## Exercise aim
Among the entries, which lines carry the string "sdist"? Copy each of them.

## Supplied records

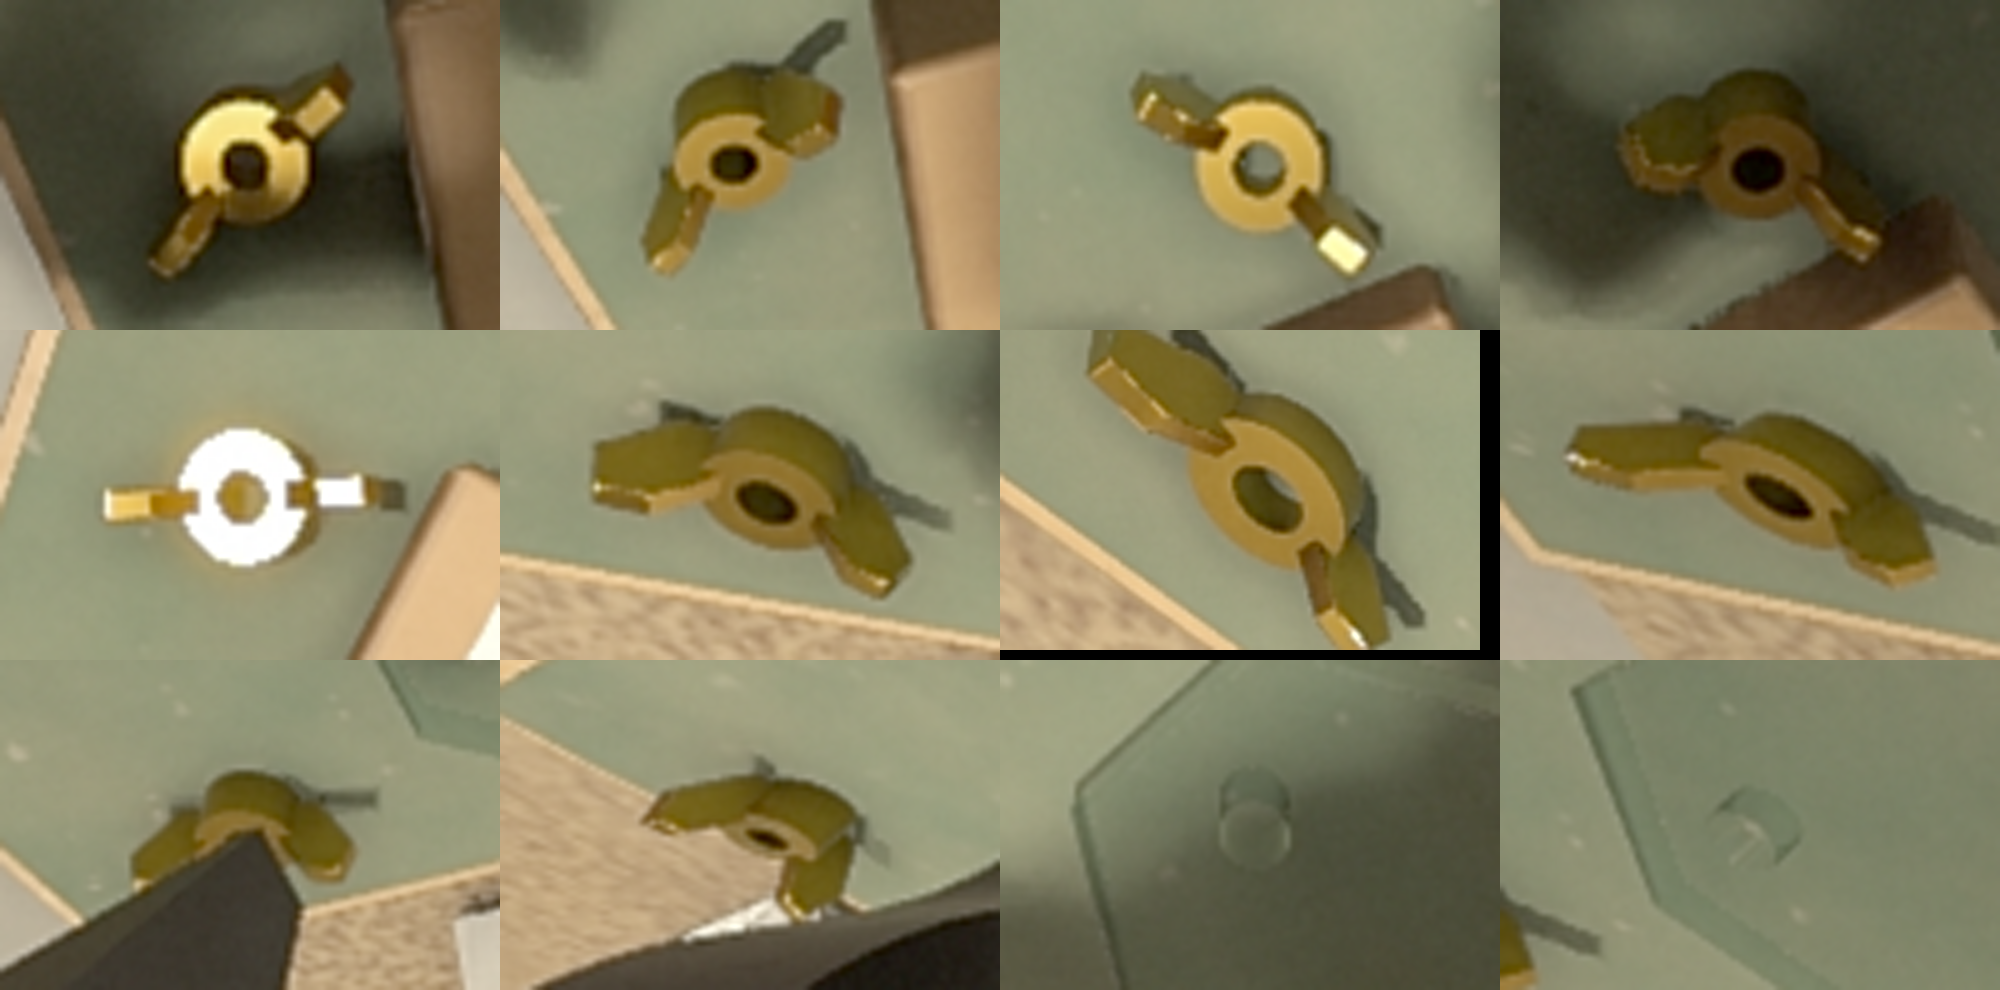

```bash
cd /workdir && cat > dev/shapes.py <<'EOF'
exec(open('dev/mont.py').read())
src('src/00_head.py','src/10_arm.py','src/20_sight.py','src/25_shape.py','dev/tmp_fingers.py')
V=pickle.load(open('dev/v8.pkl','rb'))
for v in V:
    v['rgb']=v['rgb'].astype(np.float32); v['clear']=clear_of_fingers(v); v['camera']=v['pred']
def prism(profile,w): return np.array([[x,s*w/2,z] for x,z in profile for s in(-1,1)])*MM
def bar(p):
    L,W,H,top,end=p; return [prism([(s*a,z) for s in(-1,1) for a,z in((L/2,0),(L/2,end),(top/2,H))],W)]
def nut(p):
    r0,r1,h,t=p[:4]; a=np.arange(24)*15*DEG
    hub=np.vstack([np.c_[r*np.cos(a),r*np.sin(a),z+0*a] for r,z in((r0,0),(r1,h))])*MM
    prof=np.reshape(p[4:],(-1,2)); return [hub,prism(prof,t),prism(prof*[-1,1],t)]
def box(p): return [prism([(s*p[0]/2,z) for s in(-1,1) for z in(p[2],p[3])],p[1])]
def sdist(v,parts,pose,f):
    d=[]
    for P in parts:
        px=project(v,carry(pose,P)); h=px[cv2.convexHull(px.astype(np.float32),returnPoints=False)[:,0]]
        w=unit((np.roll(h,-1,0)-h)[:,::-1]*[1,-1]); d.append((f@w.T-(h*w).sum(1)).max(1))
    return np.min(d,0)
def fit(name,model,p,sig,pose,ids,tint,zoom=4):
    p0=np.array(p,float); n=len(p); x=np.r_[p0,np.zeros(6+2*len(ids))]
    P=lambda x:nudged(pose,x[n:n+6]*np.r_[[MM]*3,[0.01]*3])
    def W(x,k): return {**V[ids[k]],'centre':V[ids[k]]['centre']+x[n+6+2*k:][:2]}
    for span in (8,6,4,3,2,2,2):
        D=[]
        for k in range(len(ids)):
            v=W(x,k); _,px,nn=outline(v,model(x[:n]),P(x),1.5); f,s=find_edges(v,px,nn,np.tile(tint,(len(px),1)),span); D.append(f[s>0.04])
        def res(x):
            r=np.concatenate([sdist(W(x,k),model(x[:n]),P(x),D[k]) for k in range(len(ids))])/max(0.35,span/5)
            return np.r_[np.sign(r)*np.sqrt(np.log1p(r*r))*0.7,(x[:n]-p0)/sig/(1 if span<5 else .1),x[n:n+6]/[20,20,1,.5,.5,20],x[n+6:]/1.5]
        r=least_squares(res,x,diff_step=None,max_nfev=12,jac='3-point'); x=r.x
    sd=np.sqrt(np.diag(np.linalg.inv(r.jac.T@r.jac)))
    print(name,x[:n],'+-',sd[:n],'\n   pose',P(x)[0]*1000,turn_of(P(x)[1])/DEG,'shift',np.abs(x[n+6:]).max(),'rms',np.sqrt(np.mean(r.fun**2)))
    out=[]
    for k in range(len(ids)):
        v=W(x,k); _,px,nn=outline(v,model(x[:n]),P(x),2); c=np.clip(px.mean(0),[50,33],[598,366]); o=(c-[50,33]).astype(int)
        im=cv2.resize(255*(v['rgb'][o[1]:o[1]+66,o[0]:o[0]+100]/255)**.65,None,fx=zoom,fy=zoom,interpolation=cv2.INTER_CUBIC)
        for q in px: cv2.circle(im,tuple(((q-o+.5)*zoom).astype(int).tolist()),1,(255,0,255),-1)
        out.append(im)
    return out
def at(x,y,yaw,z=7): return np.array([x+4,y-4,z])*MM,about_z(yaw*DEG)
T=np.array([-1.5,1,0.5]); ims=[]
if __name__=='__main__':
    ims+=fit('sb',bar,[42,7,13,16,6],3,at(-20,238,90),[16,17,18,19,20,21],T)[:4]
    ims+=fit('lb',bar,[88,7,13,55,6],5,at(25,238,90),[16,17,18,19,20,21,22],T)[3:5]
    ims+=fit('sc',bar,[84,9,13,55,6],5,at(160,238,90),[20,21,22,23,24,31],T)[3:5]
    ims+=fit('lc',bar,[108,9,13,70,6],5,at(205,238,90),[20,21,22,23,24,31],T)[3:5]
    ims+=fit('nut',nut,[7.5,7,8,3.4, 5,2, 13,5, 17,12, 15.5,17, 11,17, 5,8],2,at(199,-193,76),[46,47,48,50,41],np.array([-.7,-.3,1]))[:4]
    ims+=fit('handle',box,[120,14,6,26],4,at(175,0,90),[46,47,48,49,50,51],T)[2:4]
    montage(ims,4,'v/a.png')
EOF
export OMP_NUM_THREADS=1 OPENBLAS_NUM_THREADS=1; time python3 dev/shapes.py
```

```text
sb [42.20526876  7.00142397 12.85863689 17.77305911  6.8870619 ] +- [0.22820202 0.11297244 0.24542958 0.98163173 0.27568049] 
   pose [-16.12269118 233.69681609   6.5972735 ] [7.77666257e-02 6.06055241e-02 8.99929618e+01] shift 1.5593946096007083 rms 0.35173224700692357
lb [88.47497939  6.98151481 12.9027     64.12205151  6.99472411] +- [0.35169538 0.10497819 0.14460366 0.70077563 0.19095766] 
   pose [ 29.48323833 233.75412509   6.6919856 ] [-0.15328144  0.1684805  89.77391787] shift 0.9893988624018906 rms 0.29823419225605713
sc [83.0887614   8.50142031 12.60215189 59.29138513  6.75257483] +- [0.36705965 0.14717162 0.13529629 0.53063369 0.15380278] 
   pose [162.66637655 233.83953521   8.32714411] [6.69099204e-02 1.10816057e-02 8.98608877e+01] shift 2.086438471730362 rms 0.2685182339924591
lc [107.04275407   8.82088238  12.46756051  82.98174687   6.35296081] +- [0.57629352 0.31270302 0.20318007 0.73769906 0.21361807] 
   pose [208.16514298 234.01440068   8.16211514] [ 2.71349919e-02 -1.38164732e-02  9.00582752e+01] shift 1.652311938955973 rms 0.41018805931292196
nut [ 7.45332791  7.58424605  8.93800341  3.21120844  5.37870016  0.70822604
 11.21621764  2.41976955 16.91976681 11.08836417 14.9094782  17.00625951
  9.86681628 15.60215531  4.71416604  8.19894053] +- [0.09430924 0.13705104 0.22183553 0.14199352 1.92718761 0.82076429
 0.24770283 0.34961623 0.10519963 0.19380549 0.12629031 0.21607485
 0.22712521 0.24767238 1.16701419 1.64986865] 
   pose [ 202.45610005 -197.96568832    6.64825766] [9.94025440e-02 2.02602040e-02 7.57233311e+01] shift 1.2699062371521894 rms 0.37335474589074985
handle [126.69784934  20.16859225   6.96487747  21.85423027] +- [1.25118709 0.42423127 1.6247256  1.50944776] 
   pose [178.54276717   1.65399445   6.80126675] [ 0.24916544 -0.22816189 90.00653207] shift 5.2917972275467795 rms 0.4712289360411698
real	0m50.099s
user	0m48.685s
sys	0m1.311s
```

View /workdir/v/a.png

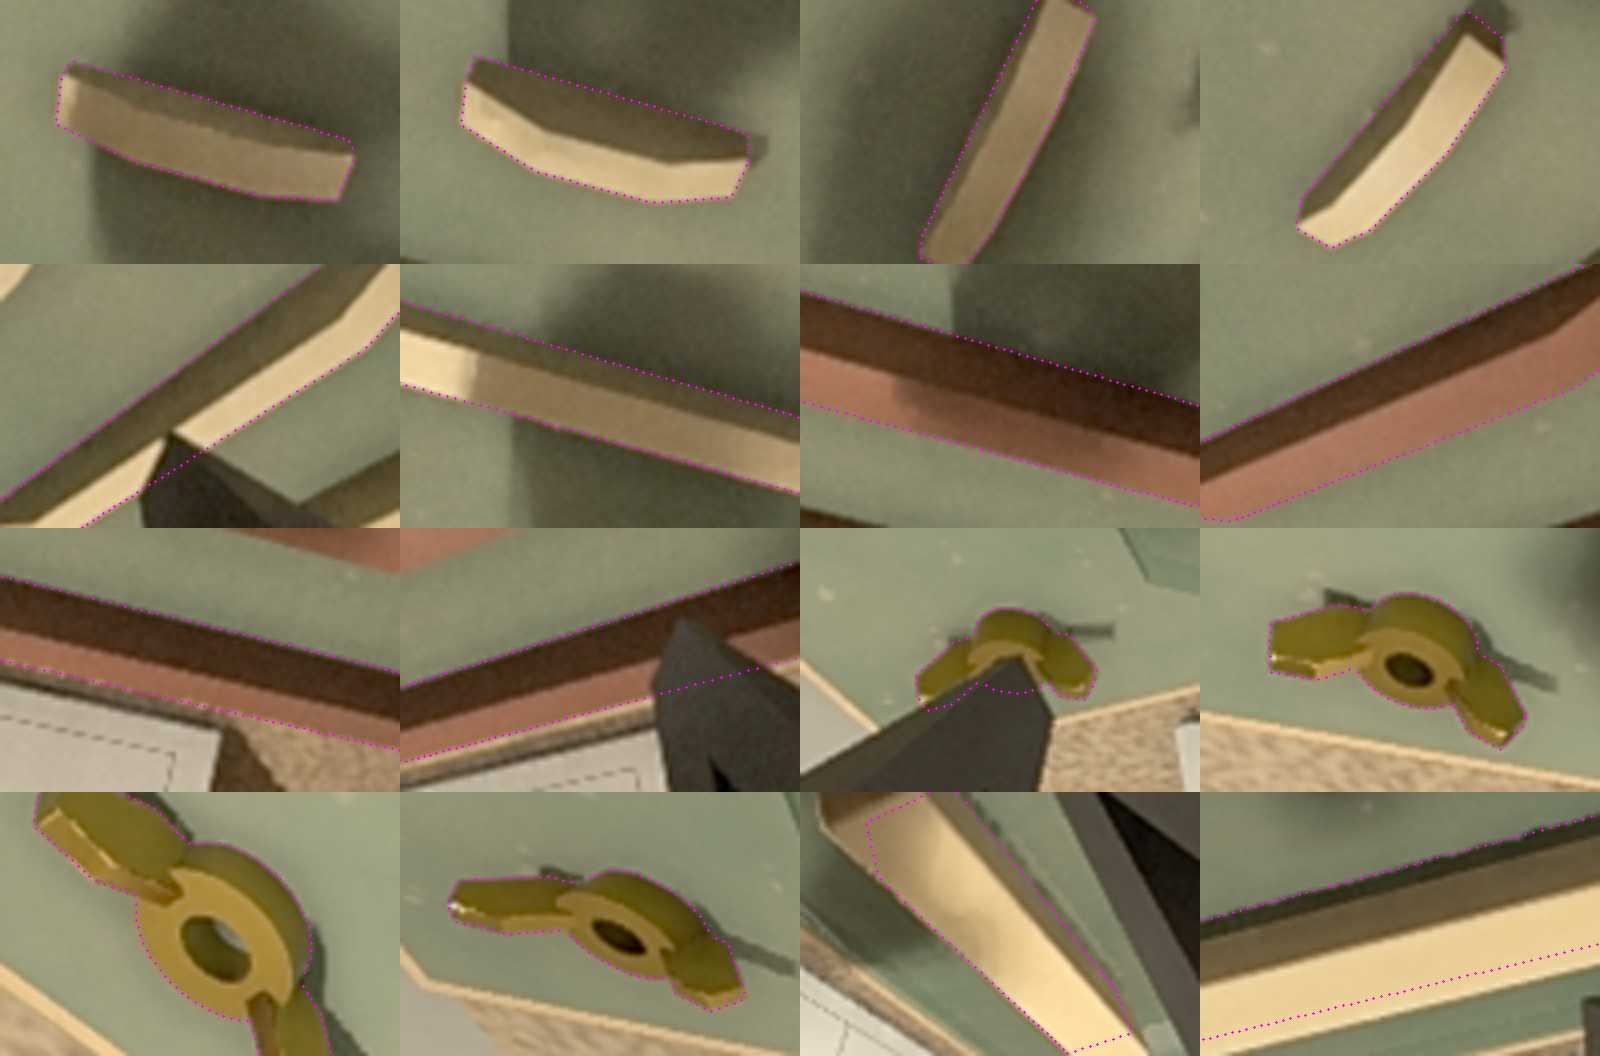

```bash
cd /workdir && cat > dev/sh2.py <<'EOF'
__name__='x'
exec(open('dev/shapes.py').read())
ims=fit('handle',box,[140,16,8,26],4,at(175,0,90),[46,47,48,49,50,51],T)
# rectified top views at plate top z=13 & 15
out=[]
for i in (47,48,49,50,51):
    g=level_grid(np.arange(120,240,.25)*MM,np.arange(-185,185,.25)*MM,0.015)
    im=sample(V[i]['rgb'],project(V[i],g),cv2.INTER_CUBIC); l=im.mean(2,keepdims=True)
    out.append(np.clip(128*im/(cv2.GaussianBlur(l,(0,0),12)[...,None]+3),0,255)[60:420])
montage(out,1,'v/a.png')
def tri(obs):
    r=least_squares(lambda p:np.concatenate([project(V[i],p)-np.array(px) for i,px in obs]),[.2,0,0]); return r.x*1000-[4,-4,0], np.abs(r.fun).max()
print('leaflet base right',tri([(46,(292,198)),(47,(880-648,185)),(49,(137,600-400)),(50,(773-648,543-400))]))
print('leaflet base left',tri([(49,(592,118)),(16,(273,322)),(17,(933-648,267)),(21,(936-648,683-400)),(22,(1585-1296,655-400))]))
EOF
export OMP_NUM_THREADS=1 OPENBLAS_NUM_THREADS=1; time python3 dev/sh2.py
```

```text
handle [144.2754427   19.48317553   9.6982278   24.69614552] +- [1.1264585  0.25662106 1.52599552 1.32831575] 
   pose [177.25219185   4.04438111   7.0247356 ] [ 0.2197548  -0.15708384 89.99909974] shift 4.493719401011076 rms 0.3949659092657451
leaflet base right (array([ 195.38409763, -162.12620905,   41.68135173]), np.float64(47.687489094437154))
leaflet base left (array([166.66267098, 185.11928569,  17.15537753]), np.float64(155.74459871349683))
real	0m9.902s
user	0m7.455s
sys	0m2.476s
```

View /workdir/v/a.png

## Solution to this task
def sdist(v,parts,pose,f):
            r=np.concatenate([sdist(W(x,k),model(x[:n]),P(x),D[k]) for k in range(len(ids))])/max(0.35,span/5)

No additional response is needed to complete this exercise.